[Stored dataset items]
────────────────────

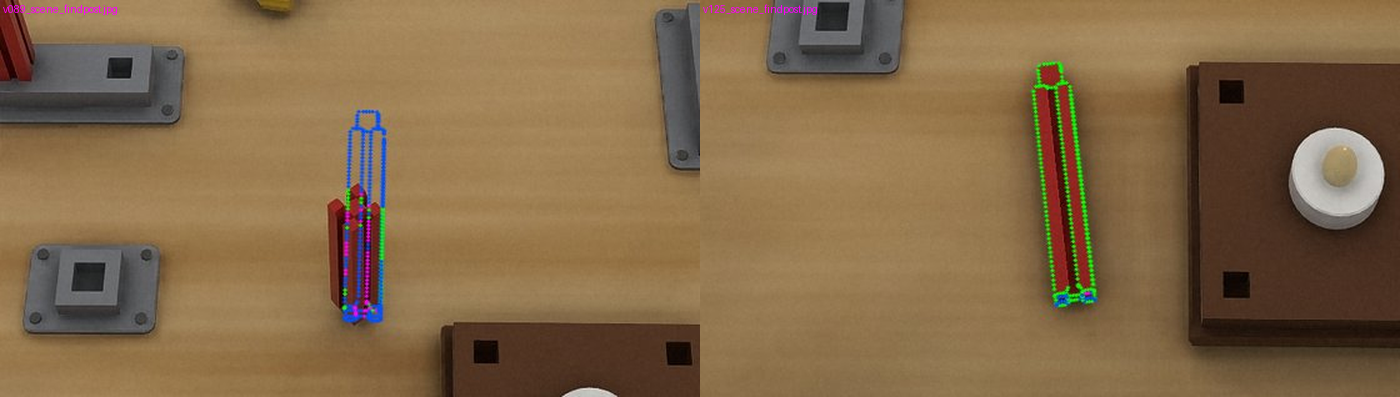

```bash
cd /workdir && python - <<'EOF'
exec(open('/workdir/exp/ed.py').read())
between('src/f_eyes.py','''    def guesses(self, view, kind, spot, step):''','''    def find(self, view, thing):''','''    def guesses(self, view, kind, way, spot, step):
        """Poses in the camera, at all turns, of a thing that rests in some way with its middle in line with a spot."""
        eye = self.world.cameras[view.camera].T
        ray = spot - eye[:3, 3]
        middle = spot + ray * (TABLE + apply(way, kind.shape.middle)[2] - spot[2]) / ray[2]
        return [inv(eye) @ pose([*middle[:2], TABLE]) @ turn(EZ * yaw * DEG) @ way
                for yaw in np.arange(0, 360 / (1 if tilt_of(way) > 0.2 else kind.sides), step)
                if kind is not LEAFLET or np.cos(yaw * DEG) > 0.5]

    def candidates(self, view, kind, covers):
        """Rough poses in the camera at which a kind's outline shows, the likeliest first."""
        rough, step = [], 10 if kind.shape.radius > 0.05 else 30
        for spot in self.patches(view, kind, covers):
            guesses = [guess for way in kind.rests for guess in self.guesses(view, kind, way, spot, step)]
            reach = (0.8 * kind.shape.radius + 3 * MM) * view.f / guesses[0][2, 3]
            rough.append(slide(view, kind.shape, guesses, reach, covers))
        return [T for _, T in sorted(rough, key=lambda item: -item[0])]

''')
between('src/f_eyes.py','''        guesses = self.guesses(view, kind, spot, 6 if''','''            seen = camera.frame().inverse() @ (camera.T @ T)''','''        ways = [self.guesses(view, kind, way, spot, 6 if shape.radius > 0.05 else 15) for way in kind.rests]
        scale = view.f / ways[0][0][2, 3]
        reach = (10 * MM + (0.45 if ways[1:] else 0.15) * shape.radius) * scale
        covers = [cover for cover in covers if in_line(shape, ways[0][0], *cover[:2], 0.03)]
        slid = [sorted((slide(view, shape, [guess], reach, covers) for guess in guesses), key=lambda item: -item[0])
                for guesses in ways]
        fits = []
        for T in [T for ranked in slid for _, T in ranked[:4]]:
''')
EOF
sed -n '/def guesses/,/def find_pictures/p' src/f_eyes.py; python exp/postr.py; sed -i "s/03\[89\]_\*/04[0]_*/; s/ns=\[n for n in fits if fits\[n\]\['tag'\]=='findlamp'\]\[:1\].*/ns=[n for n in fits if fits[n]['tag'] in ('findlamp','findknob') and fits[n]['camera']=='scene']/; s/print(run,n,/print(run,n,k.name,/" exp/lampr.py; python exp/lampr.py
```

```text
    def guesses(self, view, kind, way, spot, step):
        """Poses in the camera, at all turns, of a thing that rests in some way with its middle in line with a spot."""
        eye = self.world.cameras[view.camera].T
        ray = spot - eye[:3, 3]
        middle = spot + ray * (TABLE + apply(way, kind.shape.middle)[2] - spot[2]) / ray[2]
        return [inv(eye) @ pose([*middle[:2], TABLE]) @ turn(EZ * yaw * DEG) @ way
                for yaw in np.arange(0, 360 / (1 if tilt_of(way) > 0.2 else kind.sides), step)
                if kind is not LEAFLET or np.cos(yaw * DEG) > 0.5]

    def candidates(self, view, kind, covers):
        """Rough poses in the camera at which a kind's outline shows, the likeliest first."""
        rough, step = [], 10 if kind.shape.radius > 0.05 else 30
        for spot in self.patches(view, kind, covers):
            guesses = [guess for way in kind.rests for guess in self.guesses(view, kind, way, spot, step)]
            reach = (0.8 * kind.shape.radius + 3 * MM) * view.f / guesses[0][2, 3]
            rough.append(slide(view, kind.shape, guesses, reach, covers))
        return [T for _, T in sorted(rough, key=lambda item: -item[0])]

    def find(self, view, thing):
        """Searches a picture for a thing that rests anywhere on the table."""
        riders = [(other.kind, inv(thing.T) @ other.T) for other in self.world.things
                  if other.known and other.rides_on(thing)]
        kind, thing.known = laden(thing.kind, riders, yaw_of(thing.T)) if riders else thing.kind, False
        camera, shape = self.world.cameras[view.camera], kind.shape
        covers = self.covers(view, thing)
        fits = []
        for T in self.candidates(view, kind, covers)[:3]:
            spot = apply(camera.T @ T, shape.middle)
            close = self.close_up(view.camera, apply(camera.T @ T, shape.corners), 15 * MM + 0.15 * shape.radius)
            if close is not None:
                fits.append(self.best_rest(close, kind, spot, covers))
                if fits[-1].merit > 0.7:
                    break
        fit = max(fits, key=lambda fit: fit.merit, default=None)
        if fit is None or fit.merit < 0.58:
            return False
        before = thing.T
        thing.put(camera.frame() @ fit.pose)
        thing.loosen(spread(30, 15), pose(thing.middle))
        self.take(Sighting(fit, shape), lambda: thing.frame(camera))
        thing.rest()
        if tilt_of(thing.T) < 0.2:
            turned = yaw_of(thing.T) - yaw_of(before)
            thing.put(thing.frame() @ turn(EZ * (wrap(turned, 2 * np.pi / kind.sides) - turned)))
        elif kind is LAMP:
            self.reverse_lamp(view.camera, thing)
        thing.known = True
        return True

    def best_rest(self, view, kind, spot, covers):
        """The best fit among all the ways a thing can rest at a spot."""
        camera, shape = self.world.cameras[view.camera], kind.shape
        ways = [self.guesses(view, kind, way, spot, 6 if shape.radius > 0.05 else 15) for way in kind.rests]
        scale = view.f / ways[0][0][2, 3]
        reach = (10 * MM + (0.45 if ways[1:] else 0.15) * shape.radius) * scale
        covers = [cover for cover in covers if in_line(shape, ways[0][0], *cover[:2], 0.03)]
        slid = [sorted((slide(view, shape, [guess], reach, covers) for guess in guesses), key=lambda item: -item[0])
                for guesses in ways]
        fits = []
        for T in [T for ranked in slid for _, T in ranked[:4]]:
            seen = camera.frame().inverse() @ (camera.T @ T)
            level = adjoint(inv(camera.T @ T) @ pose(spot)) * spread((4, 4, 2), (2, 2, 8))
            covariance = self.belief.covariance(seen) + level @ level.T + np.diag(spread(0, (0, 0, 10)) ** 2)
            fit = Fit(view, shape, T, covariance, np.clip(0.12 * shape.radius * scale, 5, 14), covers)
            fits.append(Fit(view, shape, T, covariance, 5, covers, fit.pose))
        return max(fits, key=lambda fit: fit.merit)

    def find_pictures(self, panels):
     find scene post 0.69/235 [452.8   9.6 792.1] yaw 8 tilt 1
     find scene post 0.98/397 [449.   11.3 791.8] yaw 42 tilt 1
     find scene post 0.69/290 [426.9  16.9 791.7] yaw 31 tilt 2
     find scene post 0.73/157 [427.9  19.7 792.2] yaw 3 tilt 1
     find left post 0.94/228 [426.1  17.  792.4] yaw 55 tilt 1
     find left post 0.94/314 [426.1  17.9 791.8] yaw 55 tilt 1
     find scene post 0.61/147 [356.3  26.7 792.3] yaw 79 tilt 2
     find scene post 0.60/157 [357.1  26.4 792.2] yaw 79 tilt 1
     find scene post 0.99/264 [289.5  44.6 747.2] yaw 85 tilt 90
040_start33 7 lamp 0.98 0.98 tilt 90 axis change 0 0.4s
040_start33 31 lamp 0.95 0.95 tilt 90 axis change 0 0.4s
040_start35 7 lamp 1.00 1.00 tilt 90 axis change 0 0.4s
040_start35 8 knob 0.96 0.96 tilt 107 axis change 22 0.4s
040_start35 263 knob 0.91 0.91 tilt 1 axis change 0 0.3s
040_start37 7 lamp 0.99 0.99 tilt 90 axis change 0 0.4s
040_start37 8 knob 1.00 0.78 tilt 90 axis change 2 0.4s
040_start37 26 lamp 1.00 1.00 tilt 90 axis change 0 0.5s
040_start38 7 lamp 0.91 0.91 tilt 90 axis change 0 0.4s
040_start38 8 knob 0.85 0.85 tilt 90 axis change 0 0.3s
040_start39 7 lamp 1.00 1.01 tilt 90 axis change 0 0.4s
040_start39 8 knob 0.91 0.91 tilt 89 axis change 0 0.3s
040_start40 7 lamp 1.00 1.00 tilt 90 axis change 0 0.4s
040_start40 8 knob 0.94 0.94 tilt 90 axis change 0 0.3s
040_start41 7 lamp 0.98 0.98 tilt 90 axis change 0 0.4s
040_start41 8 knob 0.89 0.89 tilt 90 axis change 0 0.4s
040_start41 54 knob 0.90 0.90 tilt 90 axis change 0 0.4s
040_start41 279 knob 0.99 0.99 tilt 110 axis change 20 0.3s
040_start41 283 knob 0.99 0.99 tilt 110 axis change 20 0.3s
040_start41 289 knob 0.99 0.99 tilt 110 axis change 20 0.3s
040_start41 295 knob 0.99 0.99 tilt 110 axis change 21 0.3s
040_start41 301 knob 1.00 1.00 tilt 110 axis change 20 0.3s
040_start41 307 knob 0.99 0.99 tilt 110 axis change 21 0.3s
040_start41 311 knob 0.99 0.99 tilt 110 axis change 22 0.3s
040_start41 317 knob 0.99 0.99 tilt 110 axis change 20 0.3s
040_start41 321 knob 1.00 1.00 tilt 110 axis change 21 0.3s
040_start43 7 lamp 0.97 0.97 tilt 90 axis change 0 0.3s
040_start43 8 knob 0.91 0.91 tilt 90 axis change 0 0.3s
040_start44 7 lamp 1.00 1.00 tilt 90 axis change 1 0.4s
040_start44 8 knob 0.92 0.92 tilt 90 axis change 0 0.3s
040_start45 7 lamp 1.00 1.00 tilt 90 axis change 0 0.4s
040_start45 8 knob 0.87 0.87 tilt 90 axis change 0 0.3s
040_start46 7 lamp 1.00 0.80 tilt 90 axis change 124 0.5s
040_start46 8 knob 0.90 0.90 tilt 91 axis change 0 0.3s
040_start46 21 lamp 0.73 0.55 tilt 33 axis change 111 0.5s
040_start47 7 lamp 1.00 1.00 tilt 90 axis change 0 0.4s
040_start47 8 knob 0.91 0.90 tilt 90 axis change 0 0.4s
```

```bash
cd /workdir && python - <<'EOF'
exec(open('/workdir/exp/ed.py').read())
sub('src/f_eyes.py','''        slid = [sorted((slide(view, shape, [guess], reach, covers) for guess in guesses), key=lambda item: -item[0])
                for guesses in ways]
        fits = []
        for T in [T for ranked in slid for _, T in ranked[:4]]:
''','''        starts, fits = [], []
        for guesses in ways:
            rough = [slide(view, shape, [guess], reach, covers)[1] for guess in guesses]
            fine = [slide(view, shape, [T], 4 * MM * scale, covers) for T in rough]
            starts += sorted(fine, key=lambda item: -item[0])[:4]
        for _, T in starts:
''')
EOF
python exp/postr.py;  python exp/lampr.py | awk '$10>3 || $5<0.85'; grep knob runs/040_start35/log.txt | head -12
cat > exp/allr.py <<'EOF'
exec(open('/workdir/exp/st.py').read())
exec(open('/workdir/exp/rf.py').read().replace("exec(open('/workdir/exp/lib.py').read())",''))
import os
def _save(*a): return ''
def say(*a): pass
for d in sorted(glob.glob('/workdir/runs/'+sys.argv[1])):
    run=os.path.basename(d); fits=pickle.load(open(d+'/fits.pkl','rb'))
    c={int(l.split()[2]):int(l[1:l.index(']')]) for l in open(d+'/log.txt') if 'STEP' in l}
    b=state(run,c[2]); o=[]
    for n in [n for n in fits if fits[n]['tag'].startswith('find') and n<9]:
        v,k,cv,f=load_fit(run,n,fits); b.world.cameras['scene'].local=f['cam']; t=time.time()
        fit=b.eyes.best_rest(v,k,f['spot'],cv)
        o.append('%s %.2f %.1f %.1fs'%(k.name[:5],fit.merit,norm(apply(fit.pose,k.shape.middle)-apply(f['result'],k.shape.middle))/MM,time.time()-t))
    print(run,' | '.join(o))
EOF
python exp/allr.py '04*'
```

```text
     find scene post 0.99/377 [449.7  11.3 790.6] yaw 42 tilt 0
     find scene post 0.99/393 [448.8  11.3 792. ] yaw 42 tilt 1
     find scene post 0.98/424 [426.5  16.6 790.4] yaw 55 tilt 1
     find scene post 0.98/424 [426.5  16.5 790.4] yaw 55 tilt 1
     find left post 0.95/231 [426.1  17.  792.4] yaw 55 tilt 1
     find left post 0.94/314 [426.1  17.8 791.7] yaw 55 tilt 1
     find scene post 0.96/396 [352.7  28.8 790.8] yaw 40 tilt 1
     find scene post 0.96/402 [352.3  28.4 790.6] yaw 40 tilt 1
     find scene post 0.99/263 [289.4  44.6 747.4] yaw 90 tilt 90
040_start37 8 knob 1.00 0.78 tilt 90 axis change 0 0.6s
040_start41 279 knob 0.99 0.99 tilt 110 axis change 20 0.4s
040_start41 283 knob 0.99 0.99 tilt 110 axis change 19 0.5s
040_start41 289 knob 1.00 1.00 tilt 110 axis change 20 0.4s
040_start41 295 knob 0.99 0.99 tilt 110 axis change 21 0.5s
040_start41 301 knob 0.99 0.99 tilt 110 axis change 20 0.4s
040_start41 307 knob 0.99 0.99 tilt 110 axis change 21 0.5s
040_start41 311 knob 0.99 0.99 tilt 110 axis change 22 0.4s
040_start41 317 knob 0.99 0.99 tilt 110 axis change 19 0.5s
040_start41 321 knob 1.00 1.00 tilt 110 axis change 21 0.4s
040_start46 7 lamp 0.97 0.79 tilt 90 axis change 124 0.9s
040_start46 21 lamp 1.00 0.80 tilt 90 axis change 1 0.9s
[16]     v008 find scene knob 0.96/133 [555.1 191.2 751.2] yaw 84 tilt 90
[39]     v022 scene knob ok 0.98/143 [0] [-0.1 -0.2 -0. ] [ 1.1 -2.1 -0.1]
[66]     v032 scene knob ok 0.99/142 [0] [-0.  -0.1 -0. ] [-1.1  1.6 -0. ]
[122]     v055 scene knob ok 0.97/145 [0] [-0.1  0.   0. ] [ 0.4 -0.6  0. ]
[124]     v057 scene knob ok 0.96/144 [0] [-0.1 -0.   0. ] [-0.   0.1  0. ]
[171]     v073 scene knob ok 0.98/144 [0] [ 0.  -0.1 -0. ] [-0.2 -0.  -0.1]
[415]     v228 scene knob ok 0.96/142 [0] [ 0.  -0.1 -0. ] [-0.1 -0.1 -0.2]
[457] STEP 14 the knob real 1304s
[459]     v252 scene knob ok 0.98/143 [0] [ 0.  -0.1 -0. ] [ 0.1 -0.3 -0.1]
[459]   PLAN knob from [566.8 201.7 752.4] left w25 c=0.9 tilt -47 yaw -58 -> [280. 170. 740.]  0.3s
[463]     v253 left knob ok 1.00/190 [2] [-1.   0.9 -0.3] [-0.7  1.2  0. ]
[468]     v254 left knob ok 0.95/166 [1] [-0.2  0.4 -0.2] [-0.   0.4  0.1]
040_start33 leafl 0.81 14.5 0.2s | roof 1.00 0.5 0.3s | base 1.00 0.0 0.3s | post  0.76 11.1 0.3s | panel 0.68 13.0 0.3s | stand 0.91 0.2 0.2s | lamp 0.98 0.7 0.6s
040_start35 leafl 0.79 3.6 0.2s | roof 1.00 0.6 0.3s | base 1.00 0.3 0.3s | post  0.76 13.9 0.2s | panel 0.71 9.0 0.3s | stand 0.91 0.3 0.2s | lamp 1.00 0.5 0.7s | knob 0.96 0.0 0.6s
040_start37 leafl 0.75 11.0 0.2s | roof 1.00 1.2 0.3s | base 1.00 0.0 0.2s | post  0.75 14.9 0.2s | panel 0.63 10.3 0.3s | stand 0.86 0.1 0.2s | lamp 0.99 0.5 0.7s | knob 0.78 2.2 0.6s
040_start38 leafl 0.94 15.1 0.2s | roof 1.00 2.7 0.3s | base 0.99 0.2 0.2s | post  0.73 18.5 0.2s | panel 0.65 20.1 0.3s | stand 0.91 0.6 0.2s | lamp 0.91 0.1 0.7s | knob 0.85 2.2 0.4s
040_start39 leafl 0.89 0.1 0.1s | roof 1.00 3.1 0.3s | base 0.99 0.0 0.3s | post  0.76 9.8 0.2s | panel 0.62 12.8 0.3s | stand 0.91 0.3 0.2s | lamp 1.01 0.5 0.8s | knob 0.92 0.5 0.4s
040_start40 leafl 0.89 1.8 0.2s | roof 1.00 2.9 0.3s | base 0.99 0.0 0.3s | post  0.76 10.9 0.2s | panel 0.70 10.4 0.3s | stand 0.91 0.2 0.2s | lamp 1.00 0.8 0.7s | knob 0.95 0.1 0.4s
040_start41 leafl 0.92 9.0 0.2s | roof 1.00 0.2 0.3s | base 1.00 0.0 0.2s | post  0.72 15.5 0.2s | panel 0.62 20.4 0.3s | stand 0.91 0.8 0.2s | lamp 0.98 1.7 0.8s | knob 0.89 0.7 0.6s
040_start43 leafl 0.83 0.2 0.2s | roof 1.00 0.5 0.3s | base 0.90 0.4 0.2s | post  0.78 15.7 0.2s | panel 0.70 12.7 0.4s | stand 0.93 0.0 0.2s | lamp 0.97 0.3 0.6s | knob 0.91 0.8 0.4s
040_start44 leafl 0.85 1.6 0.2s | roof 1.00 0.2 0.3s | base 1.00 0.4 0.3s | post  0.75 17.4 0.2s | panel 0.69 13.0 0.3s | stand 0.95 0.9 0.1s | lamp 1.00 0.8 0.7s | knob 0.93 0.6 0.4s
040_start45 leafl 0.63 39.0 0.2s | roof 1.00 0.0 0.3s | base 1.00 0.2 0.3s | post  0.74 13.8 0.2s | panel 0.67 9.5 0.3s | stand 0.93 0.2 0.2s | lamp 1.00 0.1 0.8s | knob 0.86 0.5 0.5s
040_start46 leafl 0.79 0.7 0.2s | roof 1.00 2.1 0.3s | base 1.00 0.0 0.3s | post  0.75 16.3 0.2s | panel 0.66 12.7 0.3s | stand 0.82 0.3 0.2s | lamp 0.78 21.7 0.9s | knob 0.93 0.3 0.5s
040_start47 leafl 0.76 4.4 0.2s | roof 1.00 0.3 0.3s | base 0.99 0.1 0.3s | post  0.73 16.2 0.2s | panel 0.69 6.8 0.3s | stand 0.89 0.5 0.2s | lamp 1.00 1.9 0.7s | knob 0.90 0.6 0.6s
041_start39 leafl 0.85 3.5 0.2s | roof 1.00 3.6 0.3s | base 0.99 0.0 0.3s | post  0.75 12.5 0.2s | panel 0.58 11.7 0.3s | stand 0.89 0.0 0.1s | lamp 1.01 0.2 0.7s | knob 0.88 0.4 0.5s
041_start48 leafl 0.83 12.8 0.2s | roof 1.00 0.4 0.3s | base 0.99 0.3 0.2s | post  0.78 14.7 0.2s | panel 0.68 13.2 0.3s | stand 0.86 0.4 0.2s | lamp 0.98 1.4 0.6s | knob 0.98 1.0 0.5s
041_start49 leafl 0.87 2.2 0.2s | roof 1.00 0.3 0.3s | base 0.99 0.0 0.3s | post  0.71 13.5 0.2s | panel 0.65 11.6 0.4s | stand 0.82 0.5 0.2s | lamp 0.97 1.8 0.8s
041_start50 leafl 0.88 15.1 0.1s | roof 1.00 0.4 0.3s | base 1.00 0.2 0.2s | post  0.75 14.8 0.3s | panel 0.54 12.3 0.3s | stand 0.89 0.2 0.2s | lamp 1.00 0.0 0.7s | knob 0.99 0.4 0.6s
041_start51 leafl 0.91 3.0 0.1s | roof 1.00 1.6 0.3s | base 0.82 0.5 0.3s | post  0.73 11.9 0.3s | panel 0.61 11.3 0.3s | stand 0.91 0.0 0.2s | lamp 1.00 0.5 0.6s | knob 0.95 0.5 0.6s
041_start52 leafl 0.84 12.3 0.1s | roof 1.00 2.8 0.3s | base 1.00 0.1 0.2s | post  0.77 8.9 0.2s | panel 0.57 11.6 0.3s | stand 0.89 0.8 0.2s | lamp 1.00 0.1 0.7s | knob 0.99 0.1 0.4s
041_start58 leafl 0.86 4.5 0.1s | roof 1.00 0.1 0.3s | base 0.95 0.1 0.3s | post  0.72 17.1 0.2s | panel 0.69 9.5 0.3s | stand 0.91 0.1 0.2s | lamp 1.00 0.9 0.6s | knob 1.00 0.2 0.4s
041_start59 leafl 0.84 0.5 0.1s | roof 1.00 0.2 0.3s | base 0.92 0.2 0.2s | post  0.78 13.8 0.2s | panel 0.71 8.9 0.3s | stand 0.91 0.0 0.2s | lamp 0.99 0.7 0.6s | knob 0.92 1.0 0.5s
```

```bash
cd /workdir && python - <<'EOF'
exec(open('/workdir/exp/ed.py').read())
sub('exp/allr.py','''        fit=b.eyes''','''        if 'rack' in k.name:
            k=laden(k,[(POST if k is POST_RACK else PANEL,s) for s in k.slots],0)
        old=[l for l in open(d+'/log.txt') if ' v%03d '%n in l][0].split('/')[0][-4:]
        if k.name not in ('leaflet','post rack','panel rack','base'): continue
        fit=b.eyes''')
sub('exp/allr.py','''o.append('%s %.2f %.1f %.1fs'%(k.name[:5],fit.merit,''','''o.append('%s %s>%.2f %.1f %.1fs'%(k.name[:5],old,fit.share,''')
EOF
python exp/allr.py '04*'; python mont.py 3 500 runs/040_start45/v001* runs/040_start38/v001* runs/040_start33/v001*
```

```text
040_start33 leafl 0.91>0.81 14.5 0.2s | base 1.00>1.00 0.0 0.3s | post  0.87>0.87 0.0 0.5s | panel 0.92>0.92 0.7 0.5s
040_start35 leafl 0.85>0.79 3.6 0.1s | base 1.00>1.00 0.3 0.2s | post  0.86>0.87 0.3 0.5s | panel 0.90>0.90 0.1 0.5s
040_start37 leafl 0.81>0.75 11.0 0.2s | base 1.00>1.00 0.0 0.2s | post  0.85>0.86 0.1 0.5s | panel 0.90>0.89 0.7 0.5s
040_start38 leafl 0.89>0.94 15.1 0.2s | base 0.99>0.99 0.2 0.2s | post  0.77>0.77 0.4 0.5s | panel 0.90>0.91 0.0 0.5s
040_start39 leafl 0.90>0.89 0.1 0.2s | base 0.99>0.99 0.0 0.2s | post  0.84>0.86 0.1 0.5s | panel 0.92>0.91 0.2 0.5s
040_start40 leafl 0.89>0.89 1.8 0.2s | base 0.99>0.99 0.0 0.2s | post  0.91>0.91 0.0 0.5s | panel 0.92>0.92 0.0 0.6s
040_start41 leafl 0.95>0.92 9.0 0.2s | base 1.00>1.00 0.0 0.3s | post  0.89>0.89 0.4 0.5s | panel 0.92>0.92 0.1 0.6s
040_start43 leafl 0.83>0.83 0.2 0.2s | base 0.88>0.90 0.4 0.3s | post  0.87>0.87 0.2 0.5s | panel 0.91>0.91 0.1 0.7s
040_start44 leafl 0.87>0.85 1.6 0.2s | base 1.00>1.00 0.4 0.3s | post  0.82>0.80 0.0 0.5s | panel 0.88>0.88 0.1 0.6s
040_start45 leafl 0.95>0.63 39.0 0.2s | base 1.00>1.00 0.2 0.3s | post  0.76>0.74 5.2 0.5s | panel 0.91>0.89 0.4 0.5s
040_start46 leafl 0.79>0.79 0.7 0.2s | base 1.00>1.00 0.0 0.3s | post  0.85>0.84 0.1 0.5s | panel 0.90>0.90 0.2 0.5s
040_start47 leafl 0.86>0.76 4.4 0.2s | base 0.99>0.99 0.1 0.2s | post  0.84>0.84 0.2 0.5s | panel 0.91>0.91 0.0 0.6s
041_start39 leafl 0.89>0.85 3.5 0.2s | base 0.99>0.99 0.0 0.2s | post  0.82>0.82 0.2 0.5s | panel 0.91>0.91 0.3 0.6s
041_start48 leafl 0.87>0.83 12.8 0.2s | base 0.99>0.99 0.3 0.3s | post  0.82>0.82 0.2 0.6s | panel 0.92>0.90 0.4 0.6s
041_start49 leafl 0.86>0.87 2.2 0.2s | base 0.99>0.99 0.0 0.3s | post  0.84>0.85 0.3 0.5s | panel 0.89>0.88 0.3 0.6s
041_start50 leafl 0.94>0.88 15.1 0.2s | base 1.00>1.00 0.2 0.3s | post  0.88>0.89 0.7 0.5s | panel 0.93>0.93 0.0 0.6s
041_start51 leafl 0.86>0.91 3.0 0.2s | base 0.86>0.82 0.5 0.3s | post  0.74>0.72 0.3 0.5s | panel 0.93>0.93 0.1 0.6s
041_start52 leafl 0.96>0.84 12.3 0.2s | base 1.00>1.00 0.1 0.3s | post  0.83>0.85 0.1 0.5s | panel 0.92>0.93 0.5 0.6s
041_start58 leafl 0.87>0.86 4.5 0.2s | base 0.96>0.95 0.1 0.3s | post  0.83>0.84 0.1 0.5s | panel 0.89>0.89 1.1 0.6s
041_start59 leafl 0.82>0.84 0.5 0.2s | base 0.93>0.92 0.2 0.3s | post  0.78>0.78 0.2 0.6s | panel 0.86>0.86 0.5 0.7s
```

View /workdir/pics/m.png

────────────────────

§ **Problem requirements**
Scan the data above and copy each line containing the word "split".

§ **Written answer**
    c={int(l.split()[2]):int(l[1:l.index(']')]) for l in open(d+'/log.txt') if 'STEP' in l}
        old=[l for l in open(d+'/log.txt') if ' v%03d '%n in l][0].split('/')[0][-4:]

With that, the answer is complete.